Leaning into the Surrealist tradition of assemblage, the work pulls on the suggested links between the found pages only to inevitably disrupt them. They range thematically from the absurd to the psychological, where they stand at their best.

Courtesy of Noah Robinson

It is a critique of cultural norms, overwriting the dominant narrative of whiteness which Kher experienced when growing up in suburban England. There is nothing static here, with a real immediacy in the modifications to the pages of text.

Courtesy of Noah Robinson

The work lining the walls of the lower gallery feels mostly anatomical in nature, building on familiar yet strangely distant shapes.

Her Body Incantatory drawings have a playful energy to them, freely chaotic and unpredictable. As part of Kher’s practise, they are intuitively made as part of her own “hand-brain-body-art-language”, an entirely self-created term.

Courtesy of Noah Robinson

The drawings feel like an expression of the unconscious, part Freudian, with wild reoccurring circular and structurally cellular shapes. At times, they can lose their form, too abstract to have meaning, but are undeniably aesthetically arresting.

Courtesy of Noah Robinson

Entering the upper gallery, the space is visually dominated by a wooden loop, part suspended above rough pieces in a contorted and united balancing art. This impossible feat is naturally daring.

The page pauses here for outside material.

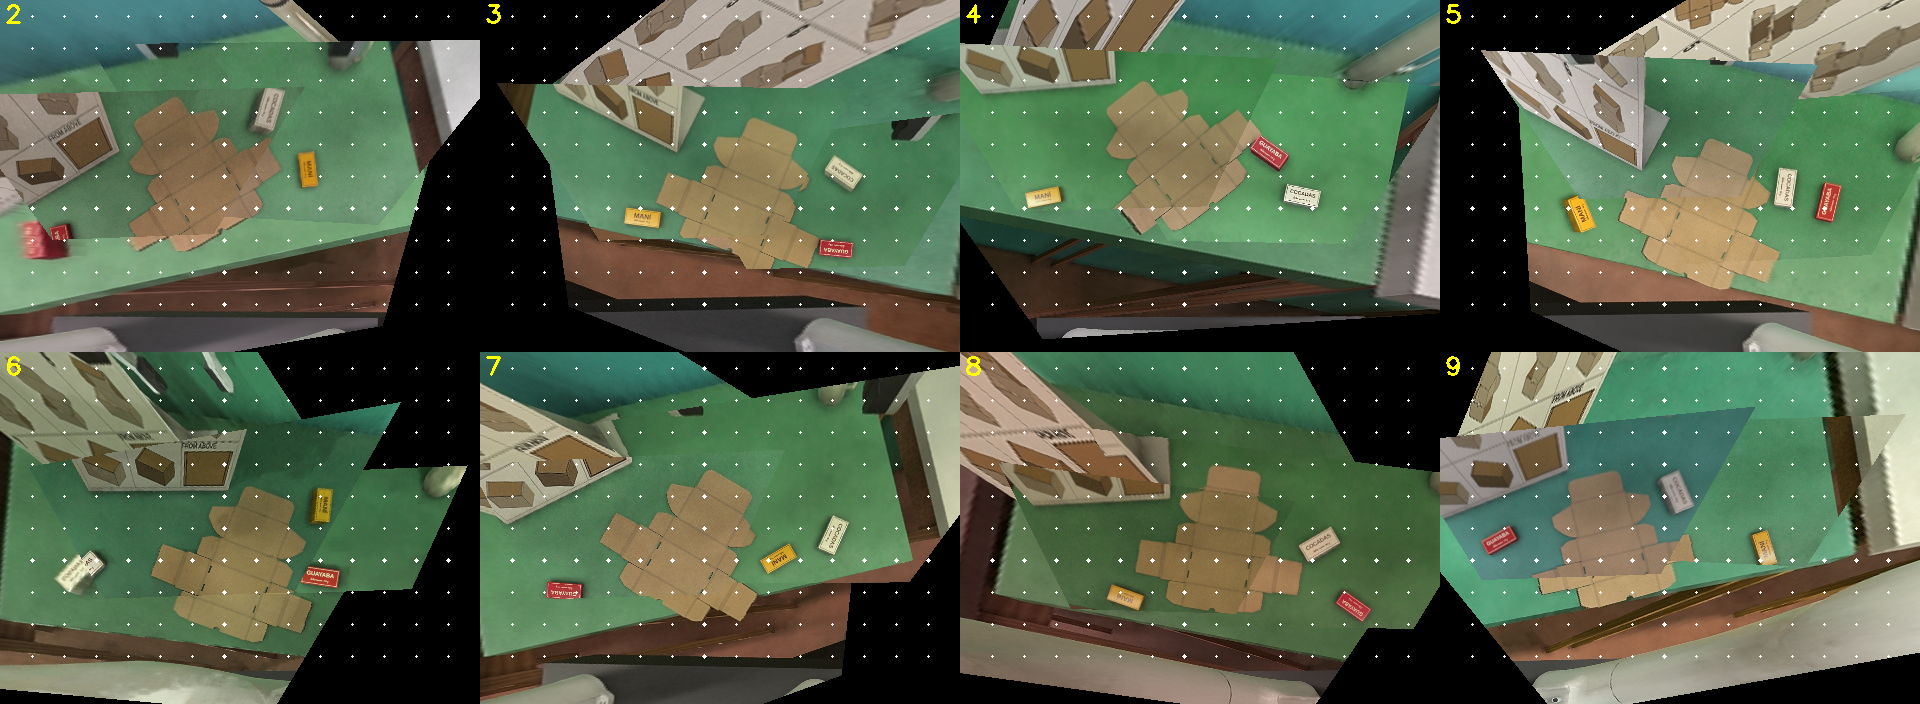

Recalling Camus’ reinterpretation of the Greek myth, Consummate joy and a Sisyphean task imagines the crude act of pushing a boulder up a hill as a meditative undertaking.

Courtesy of Noah Robinson

It stands in contrast to the warm tones of the other work, made of pieces of wood at different levels of processing. It naturally comments on the physical act of manual labour and the work of the body. Whilst it is conceptually weighty, it leaves much to be desired. Its array of objects pushes us towards themes of place and belonging, but Kher’s symbolic use of geometric shapes is entirely lost.

The circle frames the Heroides series, where Kher uses bindis as a language to create fictional love letters inspired by Ovid. After moving to New Delhi in 1993, Kher began to work with bindis, a now vital part of her practise. As she describes “they carry memory and narrative sleights of hand…a leftover of some experience”, looking back to their traditional religious significance.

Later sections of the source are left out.